4. Die Grenze: Wo Ordnung auf Chaos trifft

Die Forscher fanden den genauen Ort, an dem der perfekte Kristall in den chaotischen Schwamm übergeht.

  • Es ist eine sehr schmale Grenze, nur etwa 50 Nanometer breit (eine Million Mal dünner als ein menschliches Haar).
  • An dieser Grenze hören die „verknüpften" Schleifen des Kristalls plötzlich auf, sich zu verknüpfen. Die „Kurzschlüsse", die die beiden Netzwerke im Kristall verbinden, werden durchtrennt, wodurch das doppelte Netzwerk in ein einzelnes, unverknüpftes Netzwerk verwandelt wird.
  • Dies deutet darauf hin, dass der Schwamm eine „eingefrorene" Version des Kristalls sein könnte, der nicht genug Zeit oder Energie hatte, um sich vollständig zu organisieren. Es ist wie eine Menschenmenge, die versucht, eine perfekte Tanzreihe zu bilden; der Schwamm ist die Menge, die mitten auf der Tanzfläche stecken geblieben ist, während der Kristall die Gruppe ist, die die Choreografie perfekt beendet hat.

5. Warum ist das wichtig?

Der Artikel legt nahe, dass dieser „chaotische Schwamm" nicht nur zufälliges Rauschen ist. Es ist eine spezifische Art von Struktur – ein Einzelnetzwerk-Schwamm –, der möglicherweise ein vorübergehender, „eingefrorener" Schritt auf dem Weg zum perfekten Kristall ist.

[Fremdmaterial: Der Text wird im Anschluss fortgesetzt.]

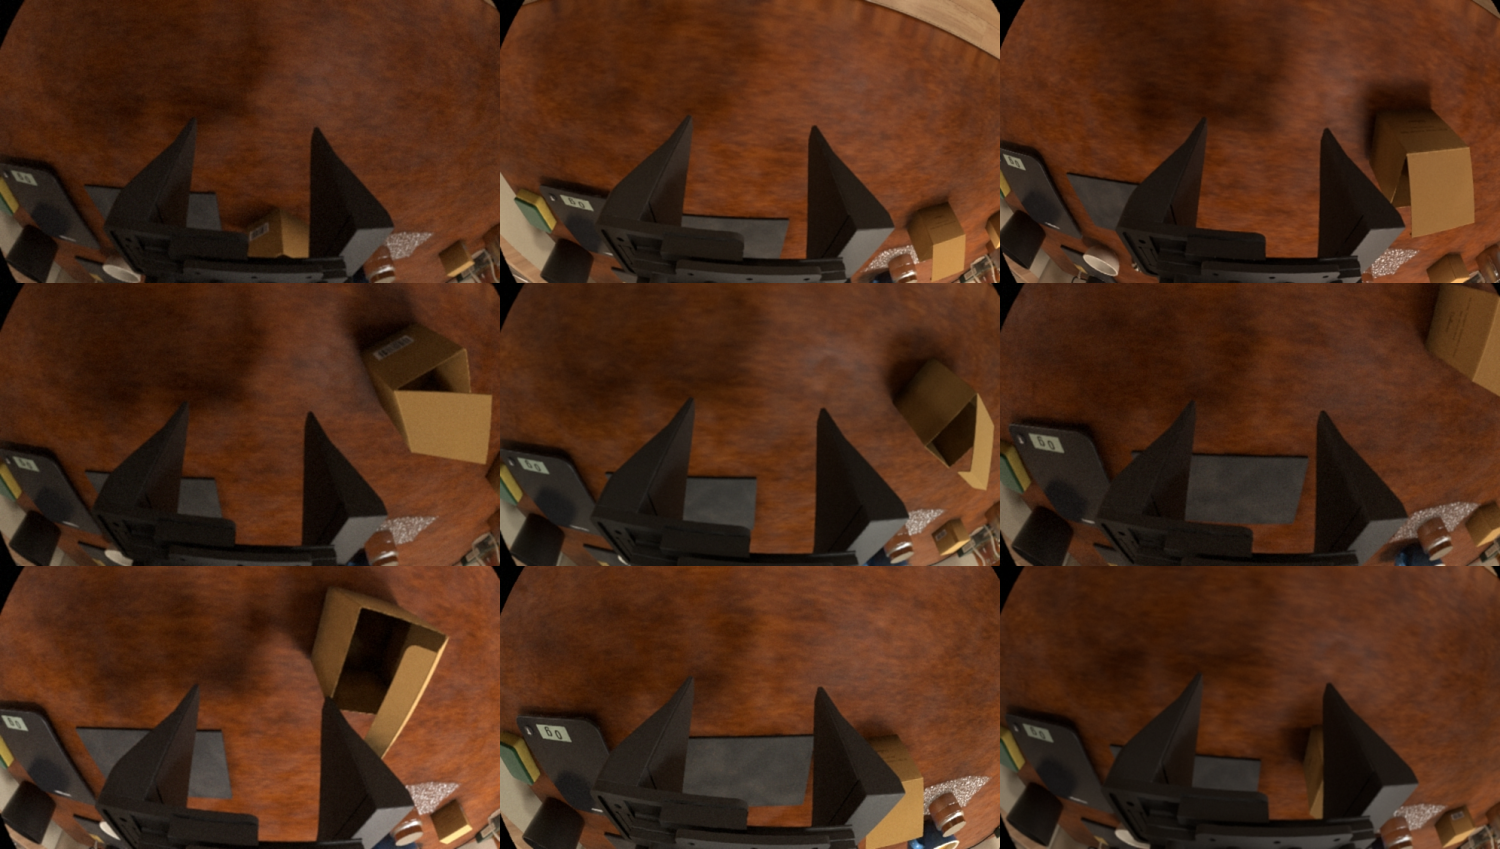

Wenn Sie dem Material mehr Zeit oder Wärme geben würden, könnte der Schwamm „auftauen", die Schleifen könnten sich verknüpfen, und es könnte sich in den perfekten Kristall verwandeln. Aber so, wie es jetzt ist, ist es ein stabiler, ungeordneter Zustand, der wie eine durcheinandergebrachte Version einer Eingyroid-Form aussieht.

Kurz gesagt: Der Artikel zeigt, dass der „chaotische Schwamm" und der „perfekte Kristall" aus denselben grundlegenden Lego-Steinen gebaut sind, aber dem Schwamm fehlt die entscheidende „Verknüpfung", die den Kristall zusammenhält. Der Schwamm ist im Wesentlichen ein einzelnes, verwickeltes Netzwerk, das noch nicht ganz herausgefunden hat, wie es zu einem doppelten, verschlungenen werden soll.